A team of scientists at Cambridge may have accidentally discovered why k-holes feel so much like near-death experiences.
A team of scientists from the University of Cambridge were measuring the brain waves of the sedated animals as part of a study aimed at understanding the effect of therapeutic drugs on people with Huntington’s disease: a condition in which nerve cells in the brain break down, leading to motor, cognitive, and psychiatric complications.
For the first and second phases of the experiment, researchers administered 12 mg/kg of ketamine to the sheep and monitored their brain activity both while they were anesthetized and as the drug gradually wore off. For the third phase, the researchers monitored the brain activity of six of the 12 sheep after they were given a single ketamine dose of 24mg/kg.

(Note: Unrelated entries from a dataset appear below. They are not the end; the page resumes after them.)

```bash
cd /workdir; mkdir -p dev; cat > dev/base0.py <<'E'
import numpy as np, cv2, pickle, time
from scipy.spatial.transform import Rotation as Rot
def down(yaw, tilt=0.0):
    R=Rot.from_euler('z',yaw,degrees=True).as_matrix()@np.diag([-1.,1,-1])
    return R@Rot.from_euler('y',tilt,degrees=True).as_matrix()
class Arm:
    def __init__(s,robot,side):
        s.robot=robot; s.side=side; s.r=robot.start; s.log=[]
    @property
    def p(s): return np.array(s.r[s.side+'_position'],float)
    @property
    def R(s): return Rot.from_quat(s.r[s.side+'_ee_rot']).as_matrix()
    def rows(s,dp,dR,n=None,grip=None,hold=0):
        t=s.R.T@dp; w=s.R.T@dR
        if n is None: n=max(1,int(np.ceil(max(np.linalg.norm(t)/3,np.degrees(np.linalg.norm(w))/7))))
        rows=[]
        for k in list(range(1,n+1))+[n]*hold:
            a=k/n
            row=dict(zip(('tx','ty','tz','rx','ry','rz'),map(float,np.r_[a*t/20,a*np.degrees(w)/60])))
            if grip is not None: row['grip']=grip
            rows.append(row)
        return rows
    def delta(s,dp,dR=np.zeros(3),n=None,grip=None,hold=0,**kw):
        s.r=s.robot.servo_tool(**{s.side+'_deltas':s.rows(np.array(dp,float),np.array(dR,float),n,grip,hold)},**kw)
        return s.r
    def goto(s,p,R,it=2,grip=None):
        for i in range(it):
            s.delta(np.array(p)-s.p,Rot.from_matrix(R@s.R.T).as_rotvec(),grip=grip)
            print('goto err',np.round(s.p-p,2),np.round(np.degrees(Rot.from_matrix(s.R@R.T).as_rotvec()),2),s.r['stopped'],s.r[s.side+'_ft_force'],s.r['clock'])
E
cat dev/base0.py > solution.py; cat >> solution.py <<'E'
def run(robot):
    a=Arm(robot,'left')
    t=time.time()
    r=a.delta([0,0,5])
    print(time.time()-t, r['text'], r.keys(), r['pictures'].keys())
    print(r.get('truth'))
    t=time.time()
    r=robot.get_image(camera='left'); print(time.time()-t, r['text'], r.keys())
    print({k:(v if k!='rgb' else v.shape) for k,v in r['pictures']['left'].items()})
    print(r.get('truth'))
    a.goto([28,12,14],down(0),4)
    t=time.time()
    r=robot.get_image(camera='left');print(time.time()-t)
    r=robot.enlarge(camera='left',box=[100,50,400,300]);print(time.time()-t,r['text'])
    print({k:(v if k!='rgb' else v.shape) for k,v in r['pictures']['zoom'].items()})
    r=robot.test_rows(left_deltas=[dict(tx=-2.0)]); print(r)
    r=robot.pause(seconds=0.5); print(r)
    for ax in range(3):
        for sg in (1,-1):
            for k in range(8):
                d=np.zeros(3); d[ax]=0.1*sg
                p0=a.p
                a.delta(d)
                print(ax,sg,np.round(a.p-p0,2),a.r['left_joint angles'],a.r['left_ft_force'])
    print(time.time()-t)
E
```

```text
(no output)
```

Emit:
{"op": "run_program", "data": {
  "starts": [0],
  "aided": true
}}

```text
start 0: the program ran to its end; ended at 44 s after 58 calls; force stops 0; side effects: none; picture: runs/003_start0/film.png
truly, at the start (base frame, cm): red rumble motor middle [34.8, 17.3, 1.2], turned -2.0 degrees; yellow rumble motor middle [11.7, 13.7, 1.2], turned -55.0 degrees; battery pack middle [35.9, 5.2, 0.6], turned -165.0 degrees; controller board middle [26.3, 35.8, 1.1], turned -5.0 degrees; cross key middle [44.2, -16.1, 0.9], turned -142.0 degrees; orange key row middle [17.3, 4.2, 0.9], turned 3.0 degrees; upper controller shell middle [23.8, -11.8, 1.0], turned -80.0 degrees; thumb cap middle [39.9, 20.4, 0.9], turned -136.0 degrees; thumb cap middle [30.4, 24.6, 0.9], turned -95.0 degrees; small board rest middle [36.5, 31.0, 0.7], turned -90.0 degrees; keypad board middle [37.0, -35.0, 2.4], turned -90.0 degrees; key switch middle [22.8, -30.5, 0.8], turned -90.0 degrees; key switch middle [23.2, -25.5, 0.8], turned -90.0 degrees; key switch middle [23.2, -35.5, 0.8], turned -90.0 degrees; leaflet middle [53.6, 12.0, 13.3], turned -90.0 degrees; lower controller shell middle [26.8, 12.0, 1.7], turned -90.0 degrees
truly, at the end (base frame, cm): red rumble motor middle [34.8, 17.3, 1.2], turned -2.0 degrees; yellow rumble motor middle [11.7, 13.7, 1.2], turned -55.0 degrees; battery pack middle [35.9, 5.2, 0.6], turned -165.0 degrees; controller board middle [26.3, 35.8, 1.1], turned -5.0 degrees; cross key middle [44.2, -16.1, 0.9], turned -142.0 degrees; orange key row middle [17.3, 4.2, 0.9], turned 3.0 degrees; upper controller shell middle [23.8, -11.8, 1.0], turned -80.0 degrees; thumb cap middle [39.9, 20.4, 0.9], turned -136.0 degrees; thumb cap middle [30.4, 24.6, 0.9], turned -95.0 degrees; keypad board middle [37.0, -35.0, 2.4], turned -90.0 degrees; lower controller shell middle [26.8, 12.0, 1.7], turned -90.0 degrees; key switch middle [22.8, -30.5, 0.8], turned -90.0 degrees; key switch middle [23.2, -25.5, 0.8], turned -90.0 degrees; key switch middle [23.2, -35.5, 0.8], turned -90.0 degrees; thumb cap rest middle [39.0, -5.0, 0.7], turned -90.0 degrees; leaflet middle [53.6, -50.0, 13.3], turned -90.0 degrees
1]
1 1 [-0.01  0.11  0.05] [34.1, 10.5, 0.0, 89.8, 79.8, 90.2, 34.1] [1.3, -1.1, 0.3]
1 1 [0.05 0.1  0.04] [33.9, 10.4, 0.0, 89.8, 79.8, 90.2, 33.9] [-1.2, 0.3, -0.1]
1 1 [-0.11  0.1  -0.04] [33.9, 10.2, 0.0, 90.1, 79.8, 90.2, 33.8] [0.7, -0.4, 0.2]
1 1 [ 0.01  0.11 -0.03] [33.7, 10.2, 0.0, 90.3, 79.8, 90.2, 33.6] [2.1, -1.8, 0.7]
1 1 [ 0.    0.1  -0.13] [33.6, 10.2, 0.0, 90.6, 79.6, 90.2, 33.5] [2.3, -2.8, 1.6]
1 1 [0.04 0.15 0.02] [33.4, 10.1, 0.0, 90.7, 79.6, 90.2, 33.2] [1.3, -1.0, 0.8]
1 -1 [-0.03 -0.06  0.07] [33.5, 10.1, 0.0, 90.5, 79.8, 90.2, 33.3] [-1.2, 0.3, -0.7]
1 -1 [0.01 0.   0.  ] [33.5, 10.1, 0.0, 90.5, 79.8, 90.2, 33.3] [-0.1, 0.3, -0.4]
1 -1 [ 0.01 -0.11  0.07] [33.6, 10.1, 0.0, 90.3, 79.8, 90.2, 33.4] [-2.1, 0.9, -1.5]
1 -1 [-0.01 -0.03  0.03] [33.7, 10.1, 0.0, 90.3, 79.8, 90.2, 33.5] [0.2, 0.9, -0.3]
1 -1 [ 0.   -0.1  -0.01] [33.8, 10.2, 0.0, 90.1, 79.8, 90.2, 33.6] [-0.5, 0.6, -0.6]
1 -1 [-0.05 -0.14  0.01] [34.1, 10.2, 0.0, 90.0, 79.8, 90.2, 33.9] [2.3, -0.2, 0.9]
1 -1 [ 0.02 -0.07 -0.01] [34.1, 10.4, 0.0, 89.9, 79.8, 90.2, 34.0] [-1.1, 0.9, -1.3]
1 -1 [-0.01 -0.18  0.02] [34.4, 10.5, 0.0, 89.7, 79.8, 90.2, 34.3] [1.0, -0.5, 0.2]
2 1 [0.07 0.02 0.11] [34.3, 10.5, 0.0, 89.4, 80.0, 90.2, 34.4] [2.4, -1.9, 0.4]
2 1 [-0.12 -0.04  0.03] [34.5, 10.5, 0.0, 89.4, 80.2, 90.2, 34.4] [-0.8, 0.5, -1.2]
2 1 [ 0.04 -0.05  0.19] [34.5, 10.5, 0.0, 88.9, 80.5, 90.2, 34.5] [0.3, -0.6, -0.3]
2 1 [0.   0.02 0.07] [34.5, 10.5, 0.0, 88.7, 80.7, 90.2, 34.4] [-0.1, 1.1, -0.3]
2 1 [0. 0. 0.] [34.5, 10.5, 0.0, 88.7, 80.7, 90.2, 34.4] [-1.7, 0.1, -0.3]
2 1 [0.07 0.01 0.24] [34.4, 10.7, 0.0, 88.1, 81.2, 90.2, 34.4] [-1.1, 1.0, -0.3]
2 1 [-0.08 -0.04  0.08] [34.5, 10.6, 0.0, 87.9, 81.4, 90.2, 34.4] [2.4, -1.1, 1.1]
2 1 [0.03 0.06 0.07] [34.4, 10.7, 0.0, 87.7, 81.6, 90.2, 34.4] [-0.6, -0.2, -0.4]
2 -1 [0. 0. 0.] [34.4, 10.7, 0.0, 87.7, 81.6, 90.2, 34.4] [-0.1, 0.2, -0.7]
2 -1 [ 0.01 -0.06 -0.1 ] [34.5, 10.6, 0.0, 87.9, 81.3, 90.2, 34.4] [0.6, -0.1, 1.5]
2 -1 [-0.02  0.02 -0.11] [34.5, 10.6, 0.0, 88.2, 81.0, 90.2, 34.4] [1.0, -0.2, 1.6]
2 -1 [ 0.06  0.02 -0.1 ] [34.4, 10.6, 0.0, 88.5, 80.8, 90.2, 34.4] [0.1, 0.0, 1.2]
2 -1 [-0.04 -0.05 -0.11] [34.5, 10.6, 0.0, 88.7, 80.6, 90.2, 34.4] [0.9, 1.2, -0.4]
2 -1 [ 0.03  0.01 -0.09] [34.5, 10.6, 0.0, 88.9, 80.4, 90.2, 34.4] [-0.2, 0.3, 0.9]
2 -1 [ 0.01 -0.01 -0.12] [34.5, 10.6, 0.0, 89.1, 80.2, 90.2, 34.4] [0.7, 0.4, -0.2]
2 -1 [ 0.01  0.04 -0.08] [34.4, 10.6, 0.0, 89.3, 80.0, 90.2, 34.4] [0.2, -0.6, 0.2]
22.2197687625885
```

What they found was that the sheep displayed “unusual” brain wave activity while they were coming out of sedation—which likely accounts for the dissociative and hallucinatory effects of a ketamine high—while the brain waves of sheep that were given a more intense dose appeared to stop altogether for a period of several minutes—a “pause” which the researchers believe might explain the experience of a k-hole.
Ketamine, or so-called “horse tranquillizer”, is commonly used as an anaesthetic on humans as well as animals in clinical settings. But over the past 60 years, it’s also become a popular recreational substance for precisely the same trippy, dissociative effects observed in the Cambridge study.
Unsurprisingly, the brain activity of the sheep was in a state of low frequency while they were asleep—but as the ketamine wore off and the sheep regained consciousness, their brain activity started switching between high and low-frequency oscillations. Scientists note it is during this phase that ketamine users report hallucinations.
“As the sheep came round from the ketamine, their brain activity was really unusual,” said Professor Jenny Morton, who led the research. “The timing of the unusual patterns of sheep brain activity corresponded to the time when human users report feeling their brain has disconnected from their body.
“It’s likely that the brain oscillations caused by the drug may prevent information from the outside world being processed normally.”
It was when some of the sheep were given a high dose of ketamine, though, that things became really interesting. Within two minutes of receiving the 24mg/kg dose—which researchers claim is at the lower end of the range used recreationally—the brain activity of five of the six sheep stopped completely. One of the sheeps’ brains stopped for several minutes.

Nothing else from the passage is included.